First of all Mass had been held and now the small group of five people - "a priest, and four mourners" - were standing around a grave site, that was ready to receive the shiny, black coffin. There, inside the white silk-lined wooden box, was what was left of Lambert Rossi.

Every so often the priest raised his head to take a look at the other four. It was cold but wasn’t raining, for which the five were grateful. They were not attending the funeral by choice but by invitation. The church and the priest were chosen for the same reason as the attendants at the funeral. Lambert had always been the one who had chosen the restaurants, the backgrounds to the photos that would appear in magazines. Lambert had been a theatrical director and continued to be so in spite of being dead. When he found out he was going to die he thought of two types of funeral; one very extravagant, the other the exact opposite. Taking into account human reactions and that some would reject his invitation, Lambert had chosen the three people who would most like to see him dead, plus Pearl, just to make sure they would come. Once the list was made, Lambert died happy and at peace. A few days later the three received the notification of the death of Lambert and his funeral.

 

Tania and Alan were at home when the post brought the strange invitation. Alan opened it and looked cautiously at Tania. “Lambert died two days ago. There’s an invitation to the funeral.”

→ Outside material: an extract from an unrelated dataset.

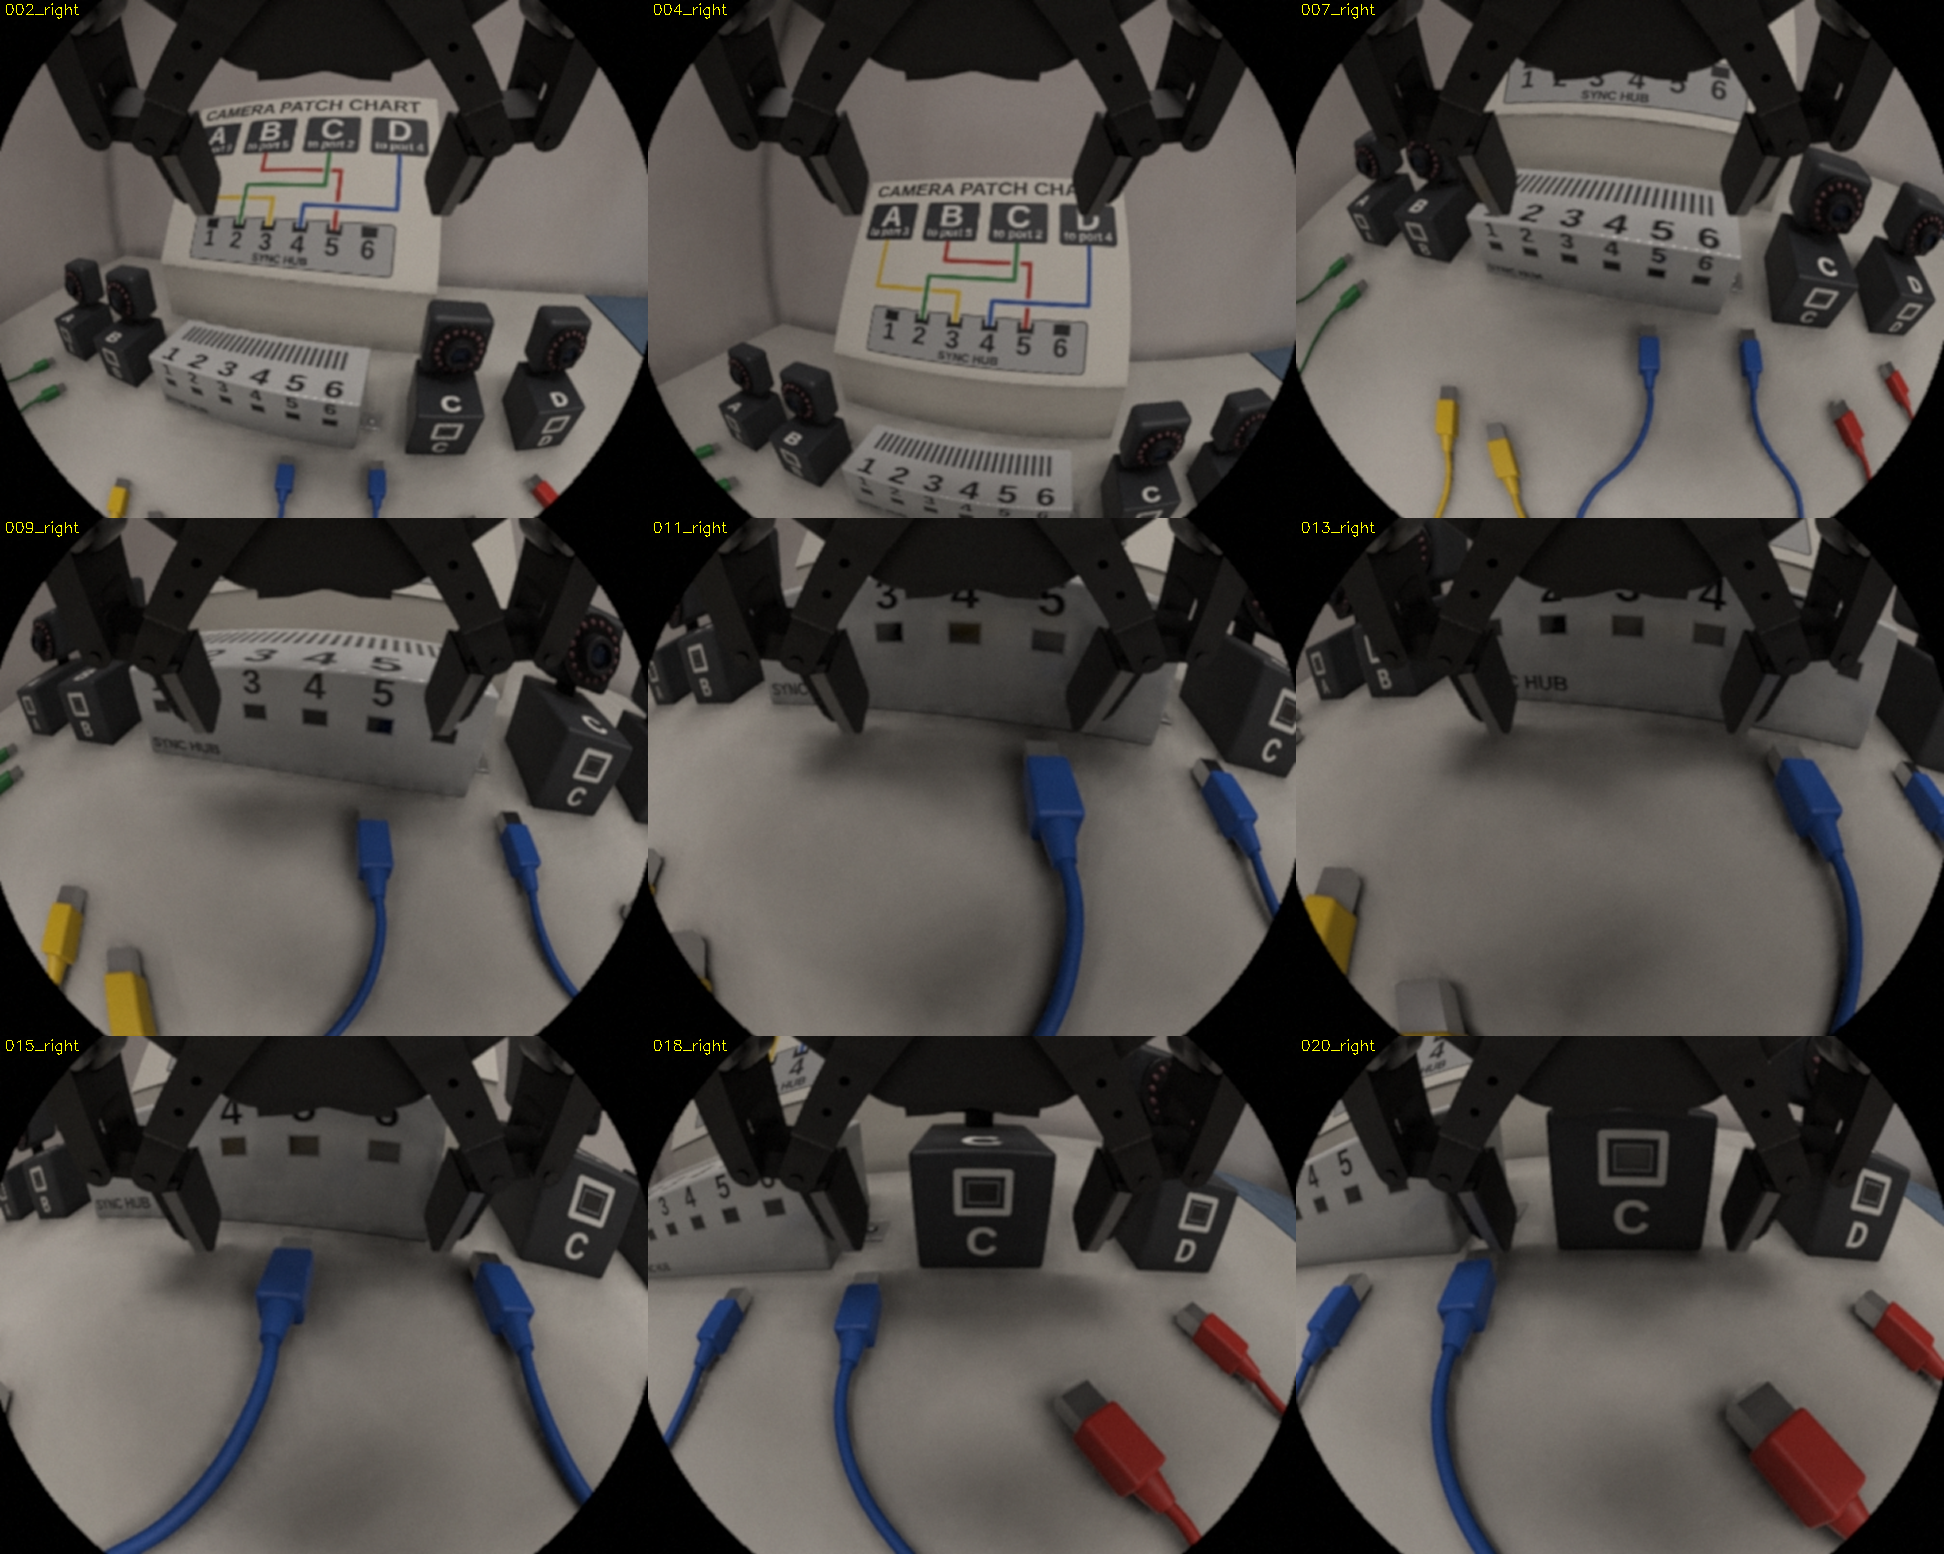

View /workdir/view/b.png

Tania didn’t react and then she relaxed, “What did he die of?”

“It says here from a long and painful illness. We shan’t go if you don’t want to.”

“An invitation. How strange! After so many years without any news from him. What can it mean?”

Alan thought the same and answered, “I don’t know, but it won’t hurt us to go, will it?”

“Of course not, but at the same time I don’t see any reason to go.”

“Neither do I. Maybe the most curious thing will be to see who else is invited.”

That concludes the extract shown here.